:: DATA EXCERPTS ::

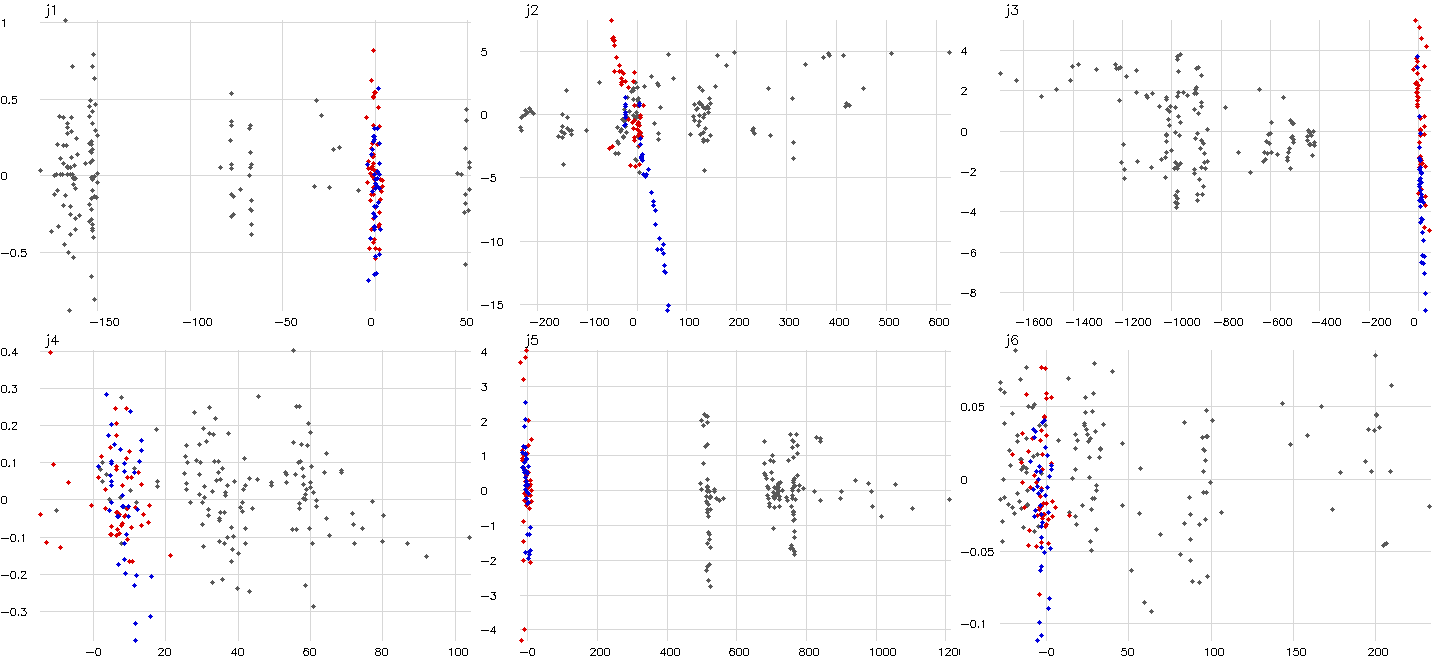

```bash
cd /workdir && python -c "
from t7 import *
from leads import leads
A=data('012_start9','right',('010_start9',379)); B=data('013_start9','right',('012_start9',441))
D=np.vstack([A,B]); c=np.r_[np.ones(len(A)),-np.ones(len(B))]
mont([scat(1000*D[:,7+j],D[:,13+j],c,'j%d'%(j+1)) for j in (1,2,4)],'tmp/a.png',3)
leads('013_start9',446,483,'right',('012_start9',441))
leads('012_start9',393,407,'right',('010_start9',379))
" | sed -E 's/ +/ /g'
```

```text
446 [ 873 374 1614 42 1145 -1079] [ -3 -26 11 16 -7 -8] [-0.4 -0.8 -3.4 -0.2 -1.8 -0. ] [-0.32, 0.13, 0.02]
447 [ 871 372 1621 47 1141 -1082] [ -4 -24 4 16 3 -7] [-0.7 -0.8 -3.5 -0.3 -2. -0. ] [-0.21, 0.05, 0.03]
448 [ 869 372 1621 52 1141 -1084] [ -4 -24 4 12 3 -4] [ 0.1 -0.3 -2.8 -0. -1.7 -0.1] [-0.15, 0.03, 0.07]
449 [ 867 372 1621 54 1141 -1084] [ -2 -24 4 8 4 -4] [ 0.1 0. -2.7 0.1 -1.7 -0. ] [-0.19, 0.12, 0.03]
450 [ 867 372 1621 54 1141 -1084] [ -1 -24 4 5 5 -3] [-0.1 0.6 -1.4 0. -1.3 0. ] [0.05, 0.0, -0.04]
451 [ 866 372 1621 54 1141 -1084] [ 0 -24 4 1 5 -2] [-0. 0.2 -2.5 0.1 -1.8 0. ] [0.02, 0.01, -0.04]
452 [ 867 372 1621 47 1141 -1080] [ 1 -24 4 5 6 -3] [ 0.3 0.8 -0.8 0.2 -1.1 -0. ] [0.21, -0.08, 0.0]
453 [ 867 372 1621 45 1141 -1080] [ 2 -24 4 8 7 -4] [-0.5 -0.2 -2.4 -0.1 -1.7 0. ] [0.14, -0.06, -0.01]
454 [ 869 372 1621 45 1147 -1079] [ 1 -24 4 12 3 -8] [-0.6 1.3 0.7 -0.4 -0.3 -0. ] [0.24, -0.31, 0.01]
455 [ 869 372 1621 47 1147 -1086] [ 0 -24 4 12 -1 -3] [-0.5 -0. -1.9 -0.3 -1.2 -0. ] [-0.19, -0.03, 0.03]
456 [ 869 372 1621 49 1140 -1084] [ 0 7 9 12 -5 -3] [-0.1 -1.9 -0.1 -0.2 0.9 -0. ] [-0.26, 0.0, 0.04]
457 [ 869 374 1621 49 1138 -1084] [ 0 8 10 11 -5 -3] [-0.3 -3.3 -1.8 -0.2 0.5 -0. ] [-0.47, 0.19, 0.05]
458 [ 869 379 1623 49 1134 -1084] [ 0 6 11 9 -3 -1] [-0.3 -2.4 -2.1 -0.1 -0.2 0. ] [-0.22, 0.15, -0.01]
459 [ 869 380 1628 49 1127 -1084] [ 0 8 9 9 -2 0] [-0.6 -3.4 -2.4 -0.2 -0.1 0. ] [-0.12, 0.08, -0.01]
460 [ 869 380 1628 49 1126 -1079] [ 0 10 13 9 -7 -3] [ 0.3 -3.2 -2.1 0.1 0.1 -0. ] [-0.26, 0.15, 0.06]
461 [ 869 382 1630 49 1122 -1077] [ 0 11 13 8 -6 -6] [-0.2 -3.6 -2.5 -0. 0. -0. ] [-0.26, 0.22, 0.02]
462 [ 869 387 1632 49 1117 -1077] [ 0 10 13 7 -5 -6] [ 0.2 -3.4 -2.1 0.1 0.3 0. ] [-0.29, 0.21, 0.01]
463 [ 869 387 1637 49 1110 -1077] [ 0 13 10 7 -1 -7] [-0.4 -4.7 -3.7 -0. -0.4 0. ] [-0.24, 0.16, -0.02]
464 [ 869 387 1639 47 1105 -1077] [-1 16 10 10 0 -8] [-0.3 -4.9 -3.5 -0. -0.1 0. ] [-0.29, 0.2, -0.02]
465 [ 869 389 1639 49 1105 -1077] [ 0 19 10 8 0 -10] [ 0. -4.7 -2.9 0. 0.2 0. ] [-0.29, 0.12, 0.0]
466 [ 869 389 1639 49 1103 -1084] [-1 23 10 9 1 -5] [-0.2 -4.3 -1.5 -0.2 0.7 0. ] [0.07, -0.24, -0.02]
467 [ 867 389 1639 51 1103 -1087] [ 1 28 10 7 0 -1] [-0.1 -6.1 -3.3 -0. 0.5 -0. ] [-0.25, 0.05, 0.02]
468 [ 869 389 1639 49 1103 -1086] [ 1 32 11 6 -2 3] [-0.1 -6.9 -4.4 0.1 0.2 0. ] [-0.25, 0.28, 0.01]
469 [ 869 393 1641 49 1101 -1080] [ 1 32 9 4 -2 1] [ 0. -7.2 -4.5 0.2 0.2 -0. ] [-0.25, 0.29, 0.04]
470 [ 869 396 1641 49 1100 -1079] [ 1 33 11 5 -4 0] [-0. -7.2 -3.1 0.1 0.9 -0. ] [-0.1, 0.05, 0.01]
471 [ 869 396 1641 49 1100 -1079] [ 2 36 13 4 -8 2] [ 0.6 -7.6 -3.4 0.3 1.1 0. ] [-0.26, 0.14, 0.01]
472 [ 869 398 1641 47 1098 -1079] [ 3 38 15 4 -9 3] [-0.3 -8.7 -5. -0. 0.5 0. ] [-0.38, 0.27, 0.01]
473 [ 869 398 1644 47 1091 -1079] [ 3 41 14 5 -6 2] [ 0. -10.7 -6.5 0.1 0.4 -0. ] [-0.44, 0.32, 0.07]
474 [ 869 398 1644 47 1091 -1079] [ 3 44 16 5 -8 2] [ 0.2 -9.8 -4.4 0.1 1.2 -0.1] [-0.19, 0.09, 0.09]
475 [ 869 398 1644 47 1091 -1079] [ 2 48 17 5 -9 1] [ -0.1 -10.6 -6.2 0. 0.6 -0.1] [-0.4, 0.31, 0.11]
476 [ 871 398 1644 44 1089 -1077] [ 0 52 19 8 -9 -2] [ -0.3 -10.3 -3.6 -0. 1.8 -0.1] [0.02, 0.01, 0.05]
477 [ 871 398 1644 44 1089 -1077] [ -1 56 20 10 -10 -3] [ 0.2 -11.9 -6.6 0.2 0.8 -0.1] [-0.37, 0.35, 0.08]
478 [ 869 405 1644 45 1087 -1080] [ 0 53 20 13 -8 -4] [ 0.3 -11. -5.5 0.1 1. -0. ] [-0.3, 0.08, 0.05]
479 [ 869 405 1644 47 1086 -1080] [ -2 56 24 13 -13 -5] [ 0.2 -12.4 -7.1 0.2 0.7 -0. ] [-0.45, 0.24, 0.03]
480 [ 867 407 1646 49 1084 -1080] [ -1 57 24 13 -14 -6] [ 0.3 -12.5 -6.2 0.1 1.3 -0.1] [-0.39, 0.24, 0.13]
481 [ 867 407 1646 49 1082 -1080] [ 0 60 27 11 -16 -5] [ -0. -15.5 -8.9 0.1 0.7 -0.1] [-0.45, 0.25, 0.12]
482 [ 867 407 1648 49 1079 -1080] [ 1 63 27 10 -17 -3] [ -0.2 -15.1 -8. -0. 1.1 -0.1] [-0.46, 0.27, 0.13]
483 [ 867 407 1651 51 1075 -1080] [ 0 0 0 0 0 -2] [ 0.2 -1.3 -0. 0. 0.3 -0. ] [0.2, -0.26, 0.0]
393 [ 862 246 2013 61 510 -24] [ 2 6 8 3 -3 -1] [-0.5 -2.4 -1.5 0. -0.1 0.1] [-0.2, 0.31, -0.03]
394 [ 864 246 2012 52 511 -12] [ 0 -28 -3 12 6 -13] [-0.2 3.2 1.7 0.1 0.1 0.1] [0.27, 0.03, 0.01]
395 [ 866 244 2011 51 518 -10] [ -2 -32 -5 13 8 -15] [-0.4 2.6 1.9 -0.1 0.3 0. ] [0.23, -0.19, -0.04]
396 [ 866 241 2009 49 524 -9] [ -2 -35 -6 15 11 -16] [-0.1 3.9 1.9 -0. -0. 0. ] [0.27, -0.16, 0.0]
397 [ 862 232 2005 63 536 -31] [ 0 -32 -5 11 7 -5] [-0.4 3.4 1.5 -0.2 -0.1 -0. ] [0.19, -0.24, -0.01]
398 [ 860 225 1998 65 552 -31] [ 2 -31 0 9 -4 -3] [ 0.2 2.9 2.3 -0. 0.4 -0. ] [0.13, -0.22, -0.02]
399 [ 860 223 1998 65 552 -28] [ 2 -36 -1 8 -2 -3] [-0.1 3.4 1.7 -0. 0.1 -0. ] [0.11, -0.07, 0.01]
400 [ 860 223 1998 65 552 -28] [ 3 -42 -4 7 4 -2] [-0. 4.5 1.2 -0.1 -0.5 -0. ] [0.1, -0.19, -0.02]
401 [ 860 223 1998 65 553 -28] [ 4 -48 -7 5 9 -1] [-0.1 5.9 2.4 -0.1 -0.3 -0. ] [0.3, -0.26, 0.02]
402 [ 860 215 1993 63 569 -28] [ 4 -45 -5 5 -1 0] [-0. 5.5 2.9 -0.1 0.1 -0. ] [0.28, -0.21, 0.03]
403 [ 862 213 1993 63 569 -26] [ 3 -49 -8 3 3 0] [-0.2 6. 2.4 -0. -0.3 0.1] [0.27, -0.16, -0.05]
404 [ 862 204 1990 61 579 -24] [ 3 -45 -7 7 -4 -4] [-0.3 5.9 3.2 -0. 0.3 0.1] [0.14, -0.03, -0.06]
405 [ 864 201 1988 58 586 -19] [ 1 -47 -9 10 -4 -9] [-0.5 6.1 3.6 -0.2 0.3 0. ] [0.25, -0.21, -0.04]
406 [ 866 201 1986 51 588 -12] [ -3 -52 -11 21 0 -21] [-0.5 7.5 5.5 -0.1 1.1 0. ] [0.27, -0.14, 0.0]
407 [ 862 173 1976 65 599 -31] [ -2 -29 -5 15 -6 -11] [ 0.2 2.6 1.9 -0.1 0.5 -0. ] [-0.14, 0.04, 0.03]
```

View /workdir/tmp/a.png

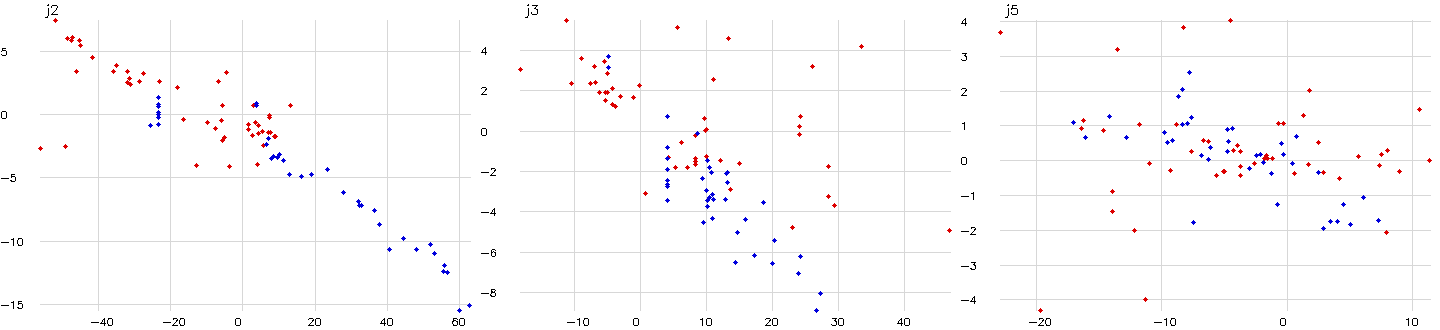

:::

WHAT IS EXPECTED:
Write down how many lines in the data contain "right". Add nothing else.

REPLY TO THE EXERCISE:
3